Regarding the adoptive transfer therapy of Tregs, numerous animal experiments have consistently confirmed their outstanding therapeutic potential (Aricha et al., 2008; Aricha et al., 2016; Souroujon et al., 2012). Intraperitoneal injection of ex vivo-induced and cultured CD4⁺CD25⁺ Tregs from healthy rats into the EAMG significantly ameliorated the clinical symptoms, reduced acetylcholine receptor (AChR) antibody titers, and suppressed the quantity and functionality of Th1 and Th2 cells. Moreover, an 8-week follow-up revealed a markedly higher survival rate than that of controls (Souroujon et al., 2012). Intravenous injection of ex vivo-induced and expanded autologous polyclonal CD4⁺CD25⁺Foxp3⁺ Tregs into EAMG rats showed inhibitory effects on Teff cells proliferation and improved myasthenic symptoms. In parallel with this finding, patients with MG showed decreased AChR-specific antibody levels in the peripheral blood (Aricha et al., 2016). Since numerical animal experiments were initially employed to investigate polyclonal Tregs, the next step should be taken to determine the efficacy and safety of antigen-specific Treg therapies for EAMG. This will shed light on the fundamental basis for conducting clinical trials related to Treg therapy for MG. Preclinical studies on MG are presented in Table 1.

Guillain-Barré syndrome

To date, the modulation of Treg bioactivity in patients with GBS is primarily achieved through immunomodulators or pharmaceutical agents. In vitro, through the activation of anti-CD3 and anti-CD28 antibodies, IFN-γ induced CD4⁺CD25⁻ T cells from patients with GBS to generate CD4⁺CD25⁺ Tregs with heightened functional activity (Huang et al., 2009). Experimental autoimmune neuritis (EAN) is the most effective animal model of GBS. Some studies have indicated that atorvastatin, dexamethasone, and triptolide augment the quantity and function of CD4⁺CD25⁺Foxp3⁺ Tregs, thereby ameliorating EAN symptoms (Fagone et al., 2018; Shao, Fan & Tang, 2023; Xu et al., 2014). In several studies on adoptive transfer therapy using Tregs for animal experiments of GBS, ex vivo-induced and expanded rat polyclonal CD4⁺CD25⁺ Tregs were intravenously infused into the EAN model, leading to a significant reduction in sciatic nerve inflammatory cell infiltration and marked alleviation of myelin sheath and axonal damage (Wang, Cui & Qian, 2018). Building upon this research, Tran et al. (2020) reported that induced and cultured activated rat antigen-specific Tregs from the peripheral nerve myelin sheath and recombinant IL-2 were injected into the EAN, and demonstrated a notable reduction in clinical paralysis symptoms and degree of weight loss, along with accelerated disease recovery. Various animal experiments have provided a robust foundation for subsequent clinical trials (Table 1).

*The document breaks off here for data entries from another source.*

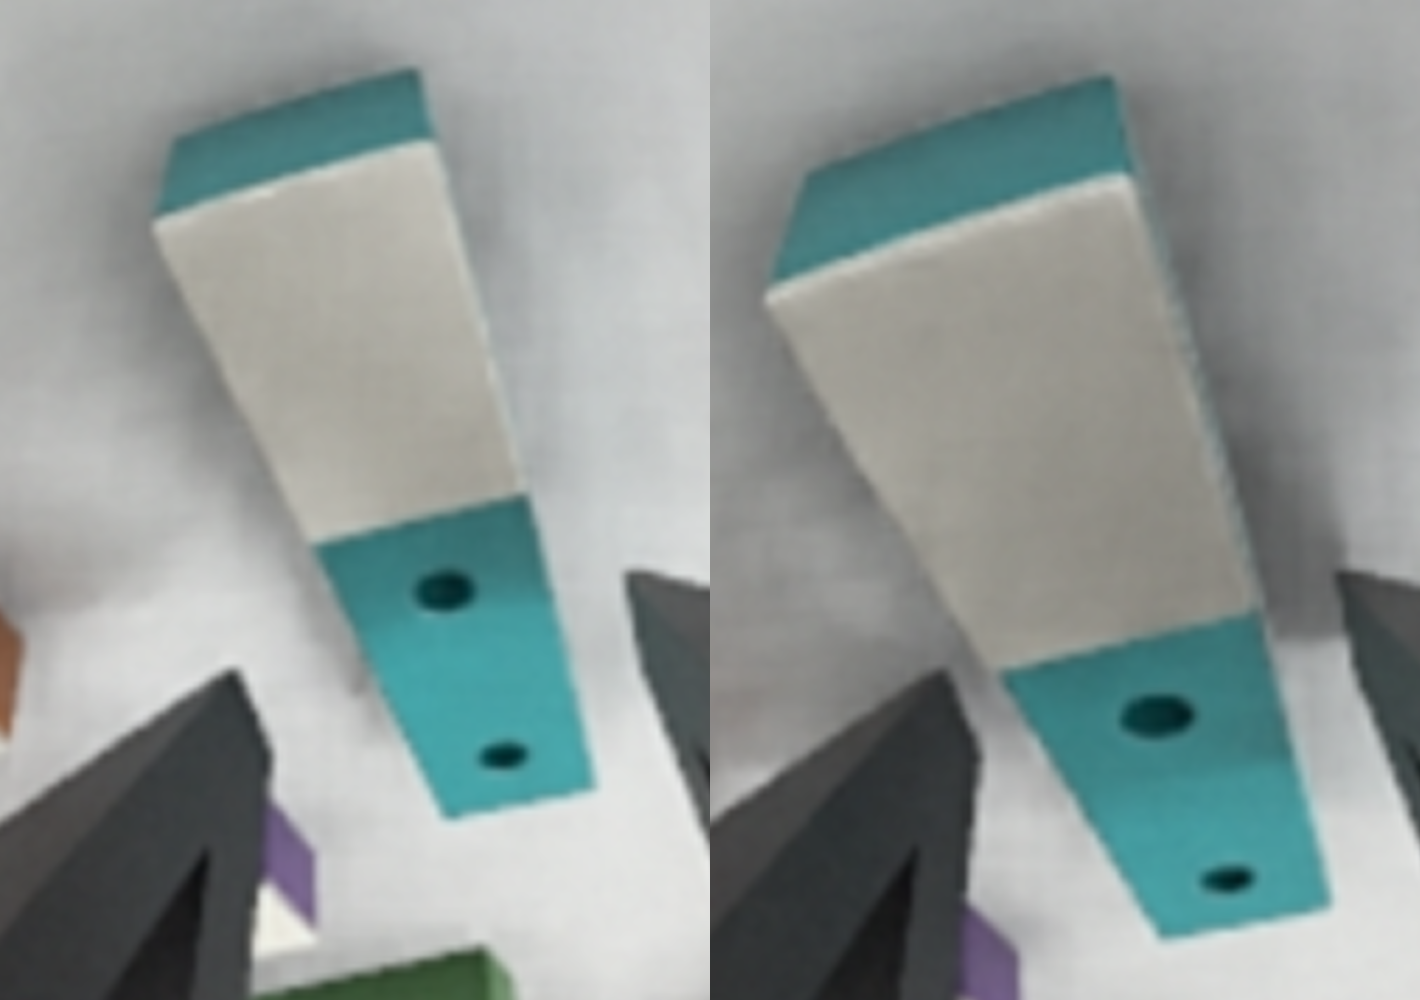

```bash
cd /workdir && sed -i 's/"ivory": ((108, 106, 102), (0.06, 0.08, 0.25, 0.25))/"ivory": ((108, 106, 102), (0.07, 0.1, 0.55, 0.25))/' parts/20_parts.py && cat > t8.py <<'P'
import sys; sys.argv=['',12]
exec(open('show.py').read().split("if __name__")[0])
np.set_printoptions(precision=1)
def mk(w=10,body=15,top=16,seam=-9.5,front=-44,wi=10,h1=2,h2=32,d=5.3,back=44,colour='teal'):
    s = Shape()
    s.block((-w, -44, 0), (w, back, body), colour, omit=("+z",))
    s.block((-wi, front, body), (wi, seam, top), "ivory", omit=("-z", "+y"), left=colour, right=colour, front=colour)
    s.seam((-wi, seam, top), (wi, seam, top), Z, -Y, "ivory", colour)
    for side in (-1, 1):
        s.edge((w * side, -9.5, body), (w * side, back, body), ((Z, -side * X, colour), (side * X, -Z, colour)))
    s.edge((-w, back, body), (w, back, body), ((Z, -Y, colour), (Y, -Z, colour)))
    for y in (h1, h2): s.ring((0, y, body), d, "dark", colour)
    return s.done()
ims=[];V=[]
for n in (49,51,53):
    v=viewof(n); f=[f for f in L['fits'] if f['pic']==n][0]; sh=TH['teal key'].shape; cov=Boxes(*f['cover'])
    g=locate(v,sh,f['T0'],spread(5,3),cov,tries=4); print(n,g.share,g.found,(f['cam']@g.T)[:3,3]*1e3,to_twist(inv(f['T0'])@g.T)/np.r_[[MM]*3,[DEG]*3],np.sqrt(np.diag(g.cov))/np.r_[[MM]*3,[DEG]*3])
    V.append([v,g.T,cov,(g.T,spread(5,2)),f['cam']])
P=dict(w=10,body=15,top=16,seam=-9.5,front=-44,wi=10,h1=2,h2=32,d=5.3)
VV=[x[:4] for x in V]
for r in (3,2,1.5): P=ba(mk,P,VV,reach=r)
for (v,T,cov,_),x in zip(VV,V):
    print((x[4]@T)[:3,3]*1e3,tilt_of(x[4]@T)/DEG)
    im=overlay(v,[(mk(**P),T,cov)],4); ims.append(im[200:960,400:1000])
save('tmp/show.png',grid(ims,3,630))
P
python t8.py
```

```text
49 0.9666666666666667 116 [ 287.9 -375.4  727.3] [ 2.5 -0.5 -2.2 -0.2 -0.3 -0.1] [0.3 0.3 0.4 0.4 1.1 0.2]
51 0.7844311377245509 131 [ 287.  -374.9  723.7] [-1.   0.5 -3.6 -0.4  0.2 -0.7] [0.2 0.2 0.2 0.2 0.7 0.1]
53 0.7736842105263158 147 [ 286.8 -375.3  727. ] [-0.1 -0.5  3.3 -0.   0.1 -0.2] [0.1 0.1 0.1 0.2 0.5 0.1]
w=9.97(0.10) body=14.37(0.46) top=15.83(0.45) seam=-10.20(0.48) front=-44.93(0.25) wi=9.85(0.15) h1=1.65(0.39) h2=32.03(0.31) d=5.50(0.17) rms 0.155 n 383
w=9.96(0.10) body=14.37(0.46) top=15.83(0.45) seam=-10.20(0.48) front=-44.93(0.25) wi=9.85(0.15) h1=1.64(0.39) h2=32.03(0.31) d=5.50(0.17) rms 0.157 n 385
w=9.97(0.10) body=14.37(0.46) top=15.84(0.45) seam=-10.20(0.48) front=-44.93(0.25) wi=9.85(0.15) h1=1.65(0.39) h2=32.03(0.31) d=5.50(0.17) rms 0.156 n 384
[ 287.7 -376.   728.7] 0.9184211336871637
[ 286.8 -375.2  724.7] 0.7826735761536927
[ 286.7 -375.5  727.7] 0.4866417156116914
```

Neuromyelitis optica spectrum disorders

Currently, studies on Tregs therapy for NMOSD are scarce. In an animal experiment, adoptive transfer of Tregs attenuated brain damage in a mouse NMOSD model; reduced macrophage, neutrophil, and T-cell infiltration; and suppressed inflammatory responses by regulating the functional status of macrophages/microglia and reducing chemokines and proinflammatory factors (Table 1) (Ma et al., 2021). The clinical potential of Treg therapy for NMOSD is worth investigating.